Jason, Leonard A, Yoo, Samuel, Bhatia, Shaun · Chronic illness · 2022 · DOI
This study asked nearly 1,800 people with ME/CFS about infections they had before getting sick. About 60% of patients reported having an infection before their ME/CFS started, with mononucleosis being the most common. However, the study found that many different types of infections were reported, suggesting that ME/CFS might not be caused by just one infectious agent.
Understanding what infections might trigger ME/CFS is crucial for identifying at-risk patients and developing preventive strategies.

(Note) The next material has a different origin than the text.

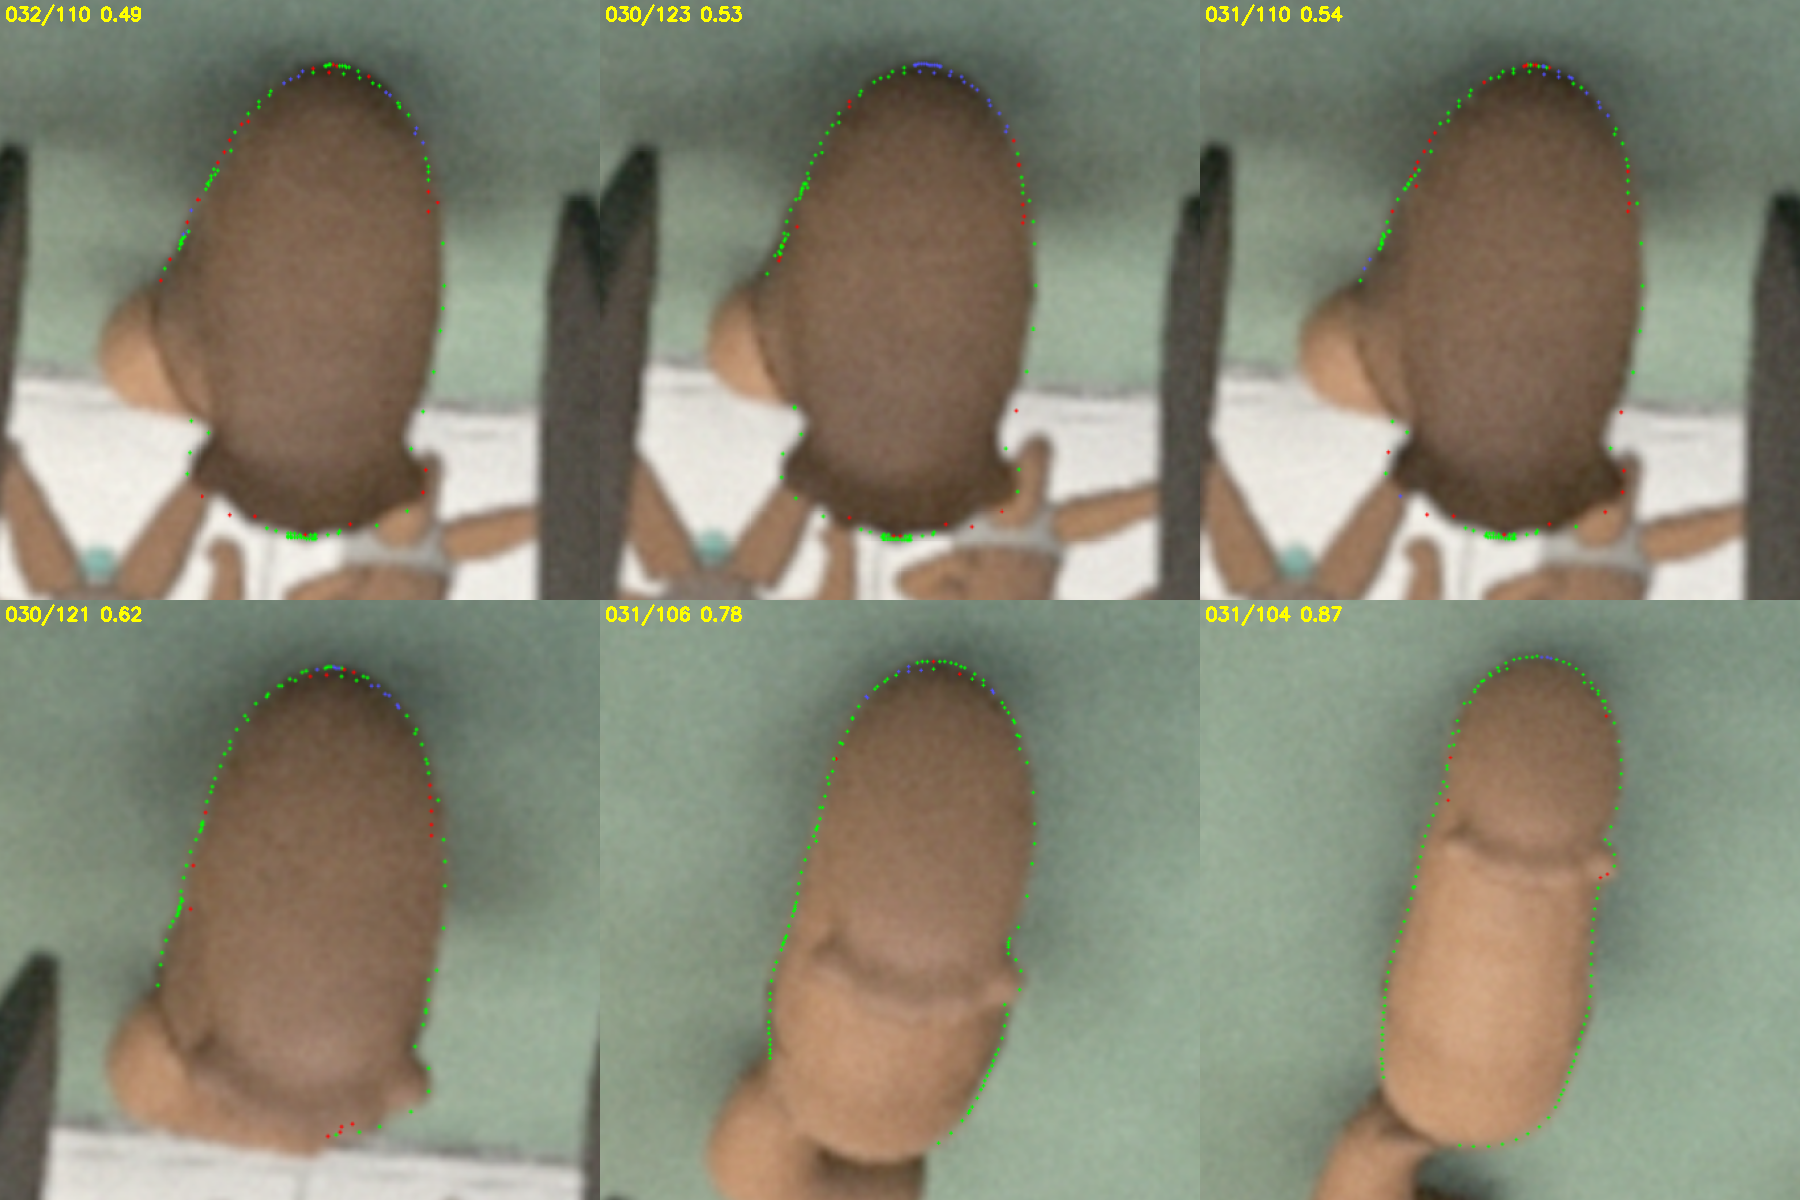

This finding—that many different infections may lead to ME/CFS rather than just one—changes how researchers and doctors should think about the disease's origins and could help explain why ME/CFS affects people so differently.
This study does not prove that these infections actually cause ME/CFS—it only shows that patients remember having infections before getting sick. The study cannot distinguish between correlation and causation, and relies on patient memory and self-reported diagnoses without medical verification. It also cannot explain why some people develop ME/CFS after infection while others do not.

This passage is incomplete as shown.